A standardized mixin for creating form-associated custom elements using a standardized validation function pattern.

Install

# npm
npm install @open-wc/form-control

# yarn
yarn add @open-wc/form-control

Usage

After importing, create a web component class that extends the mixin, and provide your desired base class as the input to FormControlMixin.

Public API

The FormControlMixin adds several methods to the element's prototype

setValue

setValue(value: FormData) => void

The setValue method takes an argument of FormValue which is equal to string | FormData | FileData | null. This the value passed into this method will be attached to the element's parent form using the element's name attribute.

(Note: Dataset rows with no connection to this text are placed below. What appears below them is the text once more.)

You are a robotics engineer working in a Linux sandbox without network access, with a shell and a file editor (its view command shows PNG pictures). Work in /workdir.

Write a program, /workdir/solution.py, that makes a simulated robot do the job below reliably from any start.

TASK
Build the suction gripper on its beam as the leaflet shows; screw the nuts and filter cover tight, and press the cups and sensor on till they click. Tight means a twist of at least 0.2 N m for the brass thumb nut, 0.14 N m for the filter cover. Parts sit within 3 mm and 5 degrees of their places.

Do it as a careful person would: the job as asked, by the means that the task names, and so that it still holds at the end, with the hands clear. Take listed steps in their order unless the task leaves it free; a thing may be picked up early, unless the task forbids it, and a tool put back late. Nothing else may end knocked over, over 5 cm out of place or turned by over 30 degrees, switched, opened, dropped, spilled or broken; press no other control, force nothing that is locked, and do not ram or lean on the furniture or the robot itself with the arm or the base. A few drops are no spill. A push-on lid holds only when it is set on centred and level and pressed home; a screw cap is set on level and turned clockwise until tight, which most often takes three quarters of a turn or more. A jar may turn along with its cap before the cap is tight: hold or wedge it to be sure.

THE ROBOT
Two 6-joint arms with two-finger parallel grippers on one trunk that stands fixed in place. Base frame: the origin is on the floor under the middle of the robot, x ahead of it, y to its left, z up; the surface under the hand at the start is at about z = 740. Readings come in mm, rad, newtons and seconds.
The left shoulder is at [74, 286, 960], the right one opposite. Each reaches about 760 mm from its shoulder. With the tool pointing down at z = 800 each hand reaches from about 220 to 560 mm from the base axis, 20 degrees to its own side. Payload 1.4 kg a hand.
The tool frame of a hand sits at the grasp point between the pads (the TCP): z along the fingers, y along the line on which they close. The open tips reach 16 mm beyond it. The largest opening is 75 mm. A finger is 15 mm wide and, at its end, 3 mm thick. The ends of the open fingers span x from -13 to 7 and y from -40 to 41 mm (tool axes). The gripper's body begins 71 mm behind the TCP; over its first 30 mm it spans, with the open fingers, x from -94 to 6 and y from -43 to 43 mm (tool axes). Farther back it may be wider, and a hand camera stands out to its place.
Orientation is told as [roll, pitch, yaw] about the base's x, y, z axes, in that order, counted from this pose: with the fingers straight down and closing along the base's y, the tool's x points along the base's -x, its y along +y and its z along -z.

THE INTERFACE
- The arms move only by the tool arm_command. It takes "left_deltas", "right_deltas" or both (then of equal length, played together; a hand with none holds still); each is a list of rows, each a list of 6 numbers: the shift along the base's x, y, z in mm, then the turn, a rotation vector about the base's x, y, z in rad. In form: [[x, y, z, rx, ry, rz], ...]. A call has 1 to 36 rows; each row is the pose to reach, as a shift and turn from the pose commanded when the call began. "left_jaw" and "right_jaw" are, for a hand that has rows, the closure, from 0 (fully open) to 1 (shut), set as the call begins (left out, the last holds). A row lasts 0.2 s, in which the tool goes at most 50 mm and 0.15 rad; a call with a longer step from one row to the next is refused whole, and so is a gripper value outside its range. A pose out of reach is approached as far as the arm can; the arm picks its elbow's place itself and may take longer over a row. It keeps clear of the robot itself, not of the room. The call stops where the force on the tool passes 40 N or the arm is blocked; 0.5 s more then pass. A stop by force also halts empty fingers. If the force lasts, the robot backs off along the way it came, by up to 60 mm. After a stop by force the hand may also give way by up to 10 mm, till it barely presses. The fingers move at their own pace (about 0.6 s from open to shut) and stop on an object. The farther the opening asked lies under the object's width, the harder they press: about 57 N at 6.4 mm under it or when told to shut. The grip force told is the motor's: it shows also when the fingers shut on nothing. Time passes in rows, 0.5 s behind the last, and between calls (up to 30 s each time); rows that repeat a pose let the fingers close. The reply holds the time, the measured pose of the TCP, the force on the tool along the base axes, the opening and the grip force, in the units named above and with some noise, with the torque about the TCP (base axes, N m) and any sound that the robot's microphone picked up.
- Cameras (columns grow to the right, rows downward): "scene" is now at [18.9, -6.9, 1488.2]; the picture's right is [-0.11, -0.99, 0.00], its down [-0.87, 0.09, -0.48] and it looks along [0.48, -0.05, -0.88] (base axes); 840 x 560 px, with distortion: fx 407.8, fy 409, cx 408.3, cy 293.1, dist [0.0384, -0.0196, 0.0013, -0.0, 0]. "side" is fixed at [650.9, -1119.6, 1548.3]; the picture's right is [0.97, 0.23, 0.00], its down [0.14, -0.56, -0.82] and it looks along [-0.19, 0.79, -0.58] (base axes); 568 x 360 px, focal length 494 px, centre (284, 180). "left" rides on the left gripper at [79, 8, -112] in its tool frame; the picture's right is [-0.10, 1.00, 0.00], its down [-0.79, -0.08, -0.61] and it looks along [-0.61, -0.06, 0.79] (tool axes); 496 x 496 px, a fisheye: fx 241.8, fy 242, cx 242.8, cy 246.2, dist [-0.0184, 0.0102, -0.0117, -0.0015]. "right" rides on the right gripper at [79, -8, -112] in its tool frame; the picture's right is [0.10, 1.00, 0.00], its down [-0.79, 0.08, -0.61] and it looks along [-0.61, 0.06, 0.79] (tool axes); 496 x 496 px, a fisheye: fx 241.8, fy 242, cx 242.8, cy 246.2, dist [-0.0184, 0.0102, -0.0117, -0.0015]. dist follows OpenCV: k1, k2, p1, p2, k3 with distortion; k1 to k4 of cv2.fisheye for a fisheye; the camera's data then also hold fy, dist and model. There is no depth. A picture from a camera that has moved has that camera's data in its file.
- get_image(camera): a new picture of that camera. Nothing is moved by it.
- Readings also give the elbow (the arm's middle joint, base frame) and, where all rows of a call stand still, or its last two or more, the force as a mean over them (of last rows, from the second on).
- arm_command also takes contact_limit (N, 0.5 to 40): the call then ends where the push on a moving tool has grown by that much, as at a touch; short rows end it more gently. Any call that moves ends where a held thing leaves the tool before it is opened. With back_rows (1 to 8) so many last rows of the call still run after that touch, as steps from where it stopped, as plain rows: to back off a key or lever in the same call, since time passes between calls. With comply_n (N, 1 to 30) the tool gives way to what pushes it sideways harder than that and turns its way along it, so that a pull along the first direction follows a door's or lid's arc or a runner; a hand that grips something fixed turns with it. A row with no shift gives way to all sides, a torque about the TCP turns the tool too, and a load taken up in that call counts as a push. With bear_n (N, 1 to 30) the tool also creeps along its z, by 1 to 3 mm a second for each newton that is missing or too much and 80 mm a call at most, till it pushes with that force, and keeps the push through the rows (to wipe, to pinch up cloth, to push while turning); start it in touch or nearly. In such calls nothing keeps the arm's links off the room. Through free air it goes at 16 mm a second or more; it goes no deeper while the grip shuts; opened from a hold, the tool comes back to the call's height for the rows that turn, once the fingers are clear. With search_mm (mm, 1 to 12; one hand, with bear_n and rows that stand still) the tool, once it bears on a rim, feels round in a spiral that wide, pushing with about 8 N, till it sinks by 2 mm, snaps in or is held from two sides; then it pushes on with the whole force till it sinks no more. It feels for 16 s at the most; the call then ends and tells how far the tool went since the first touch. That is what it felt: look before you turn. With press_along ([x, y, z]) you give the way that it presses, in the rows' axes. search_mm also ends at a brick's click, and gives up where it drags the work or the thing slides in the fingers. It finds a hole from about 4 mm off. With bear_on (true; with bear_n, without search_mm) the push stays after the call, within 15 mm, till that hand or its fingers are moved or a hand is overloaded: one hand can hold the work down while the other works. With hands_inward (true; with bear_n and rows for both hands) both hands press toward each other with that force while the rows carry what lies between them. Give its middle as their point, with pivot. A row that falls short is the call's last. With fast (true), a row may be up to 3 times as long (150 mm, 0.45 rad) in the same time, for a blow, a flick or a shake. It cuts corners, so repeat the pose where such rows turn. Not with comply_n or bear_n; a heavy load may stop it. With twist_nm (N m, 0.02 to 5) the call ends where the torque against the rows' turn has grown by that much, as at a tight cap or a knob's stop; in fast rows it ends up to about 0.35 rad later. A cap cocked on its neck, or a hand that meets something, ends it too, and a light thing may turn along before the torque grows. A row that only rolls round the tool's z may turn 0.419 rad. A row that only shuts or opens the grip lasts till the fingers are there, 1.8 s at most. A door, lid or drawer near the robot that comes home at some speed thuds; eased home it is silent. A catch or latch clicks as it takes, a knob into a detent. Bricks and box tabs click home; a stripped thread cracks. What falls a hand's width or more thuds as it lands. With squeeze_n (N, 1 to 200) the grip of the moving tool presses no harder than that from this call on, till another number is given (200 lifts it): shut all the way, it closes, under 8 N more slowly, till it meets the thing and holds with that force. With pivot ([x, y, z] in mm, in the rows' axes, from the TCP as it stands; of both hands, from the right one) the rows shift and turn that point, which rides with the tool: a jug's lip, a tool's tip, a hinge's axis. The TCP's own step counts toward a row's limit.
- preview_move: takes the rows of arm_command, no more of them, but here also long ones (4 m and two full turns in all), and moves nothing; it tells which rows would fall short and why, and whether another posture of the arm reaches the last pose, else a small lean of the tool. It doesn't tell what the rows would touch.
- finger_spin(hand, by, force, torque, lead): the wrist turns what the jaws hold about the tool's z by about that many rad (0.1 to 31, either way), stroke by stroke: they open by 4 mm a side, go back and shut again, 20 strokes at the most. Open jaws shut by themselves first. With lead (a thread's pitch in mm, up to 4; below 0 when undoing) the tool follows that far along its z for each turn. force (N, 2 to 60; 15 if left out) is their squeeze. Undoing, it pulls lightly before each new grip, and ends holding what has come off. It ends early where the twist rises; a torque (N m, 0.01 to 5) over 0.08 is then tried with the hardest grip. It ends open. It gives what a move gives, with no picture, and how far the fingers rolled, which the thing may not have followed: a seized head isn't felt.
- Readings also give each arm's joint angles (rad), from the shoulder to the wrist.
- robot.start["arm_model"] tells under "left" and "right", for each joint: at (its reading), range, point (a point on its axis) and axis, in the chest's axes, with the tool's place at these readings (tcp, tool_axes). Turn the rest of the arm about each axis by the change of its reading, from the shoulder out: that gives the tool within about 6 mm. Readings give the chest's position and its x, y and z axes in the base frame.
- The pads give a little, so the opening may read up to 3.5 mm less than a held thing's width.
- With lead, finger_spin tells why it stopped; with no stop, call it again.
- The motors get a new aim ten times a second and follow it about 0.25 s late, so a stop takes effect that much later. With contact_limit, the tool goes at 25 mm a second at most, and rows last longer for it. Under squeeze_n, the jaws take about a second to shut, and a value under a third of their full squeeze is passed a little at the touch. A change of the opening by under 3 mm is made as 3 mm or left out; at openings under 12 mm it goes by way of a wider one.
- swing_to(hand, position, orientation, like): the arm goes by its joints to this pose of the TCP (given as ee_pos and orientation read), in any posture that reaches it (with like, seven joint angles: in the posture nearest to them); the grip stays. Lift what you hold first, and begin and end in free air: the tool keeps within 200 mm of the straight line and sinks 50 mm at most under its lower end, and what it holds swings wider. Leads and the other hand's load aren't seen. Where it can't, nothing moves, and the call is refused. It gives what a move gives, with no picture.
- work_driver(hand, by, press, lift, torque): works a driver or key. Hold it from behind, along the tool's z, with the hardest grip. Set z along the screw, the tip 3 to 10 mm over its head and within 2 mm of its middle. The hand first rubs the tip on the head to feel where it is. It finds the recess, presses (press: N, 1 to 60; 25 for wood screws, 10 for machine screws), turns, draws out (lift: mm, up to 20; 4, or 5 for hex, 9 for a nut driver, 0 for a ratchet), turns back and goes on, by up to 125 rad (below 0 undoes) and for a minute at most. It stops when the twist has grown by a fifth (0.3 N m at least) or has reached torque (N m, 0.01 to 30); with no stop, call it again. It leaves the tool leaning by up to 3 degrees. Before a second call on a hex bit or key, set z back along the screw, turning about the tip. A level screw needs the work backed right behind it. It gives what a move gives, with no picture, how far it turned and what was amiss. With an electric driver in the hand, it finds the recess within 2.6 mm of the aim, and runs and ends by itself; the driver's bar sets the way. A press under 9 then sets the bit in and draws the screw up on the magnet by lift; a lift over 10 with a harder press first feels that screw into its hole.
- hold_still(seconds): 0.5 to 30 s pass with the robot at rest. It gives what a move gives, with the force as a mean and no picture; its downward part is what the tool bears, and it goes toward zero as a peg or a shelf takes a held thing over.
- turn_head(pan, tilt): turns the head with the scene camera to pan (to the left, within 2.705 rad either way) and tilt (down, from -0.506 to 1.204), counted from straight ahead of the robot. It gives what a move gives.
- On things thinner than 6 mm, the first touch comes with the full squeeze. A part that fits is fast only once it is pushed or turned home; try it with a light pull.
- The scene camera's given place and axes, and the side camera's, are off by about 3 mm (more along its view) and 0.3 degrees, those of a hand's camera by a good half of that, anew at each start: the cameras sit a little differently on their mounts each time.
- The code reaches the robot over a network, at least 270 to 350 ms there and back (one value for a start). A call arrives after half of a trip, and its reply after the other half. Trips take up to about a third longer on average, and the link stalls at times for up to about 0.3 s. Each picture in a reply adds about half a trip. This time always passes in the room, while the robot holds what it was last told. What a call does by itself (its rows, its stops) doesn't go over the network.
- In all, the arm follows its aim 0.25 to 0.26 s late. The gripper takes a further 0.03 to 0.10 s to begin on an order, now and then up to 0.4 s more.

A common use case for this would look something like the following

import { FormControlMixin } from '@open-wc/form-control';

class CustomFormControl extends FormControlMixin(HTMLElement) {
  private _value: string;

  set value(newValue: string) {
    this._value = newValue;
    this.setValue(newValue);
  }

  get value(): string {
    return this._value;
  }
}

The above example—using HTMLElement as the mixed class—will now respond to changes to the element's value property by attaching the element's value to its associated form.

Using LitElement the above example might look like:

import { LitElement } from 'lit';
import { property } from 'lit/decorators.js';
import { FormControlMixin } from '@open-wc/form-control';

export class CustomControlLit extends FormControlMixin(LitElement) {
  @property()
  value: string = '';

  updated(changedProperties: Map<string, unknown>): void {
    if (changedProperties.has('value')) {
      this.setValue(this.value);
    }
  }
}

shouldFormValueUpdate

shouldFormValueUpdate() => boolean

The shouldFormValueUpdate method is called internally before a call to ElementInternals.prototype.setFormValue. If the method returns true the value passed ot setValue will be added to the form; otherwise an empty value will be passed. This is useful for emulating behavior like that of a radio or checkbox.

import { FormControlMixin } from '@open-wc/form-control';

export class CustomControl extends FormControlMixin(HTMLElement) {
  _checked = false;
  _value = '';

  set checked(newChecked: boolean) {
    this._checked = newChecked;
    this.setValue(this.value);
  }

  get checked(): boolean {
    return this._checked;
  }

  set value(newValue: string) {
    this._value = newValue;
    this.setValue(newValue);
  }

  get value(): string {
    return this._value;
  }

  shouldFormValueUpdate(): boolean {
    return this.checked;
  }
}

For LitElement this example might look like

import { LitElement } from 'lit';
import { property } from 'lit/decorators.js';
import { FormControlMixin } from '@open-wc/form-control';

export class CustomControlWithLit extends FormControlMixin(LitElement) {
  @property({ type: Boolean })
  checked = false;

  @property()
  value = '';

  shouldFormValueUpdate(): boolean {
    return this.checked;
  }

  updated(changedValues: Map<string, unknown>): void {
    if (changedProperties.has('checked') || changedProperties.has('value')) {
      this.setValue(this.value);
    }
  }
}

Both of the above examples will update the element's form value when either the checked or value properties are set.

resetFormControl

resetFormControl() => void

The resetFormControl lifecycle method is called when a control's form is reset either via a button or the HTMLFormElement.prototype.reset method. This is a place to clean up the form control's values and settings. For example, if creating a custom checkbox or radio button, you might use this method to restore the element's checked state.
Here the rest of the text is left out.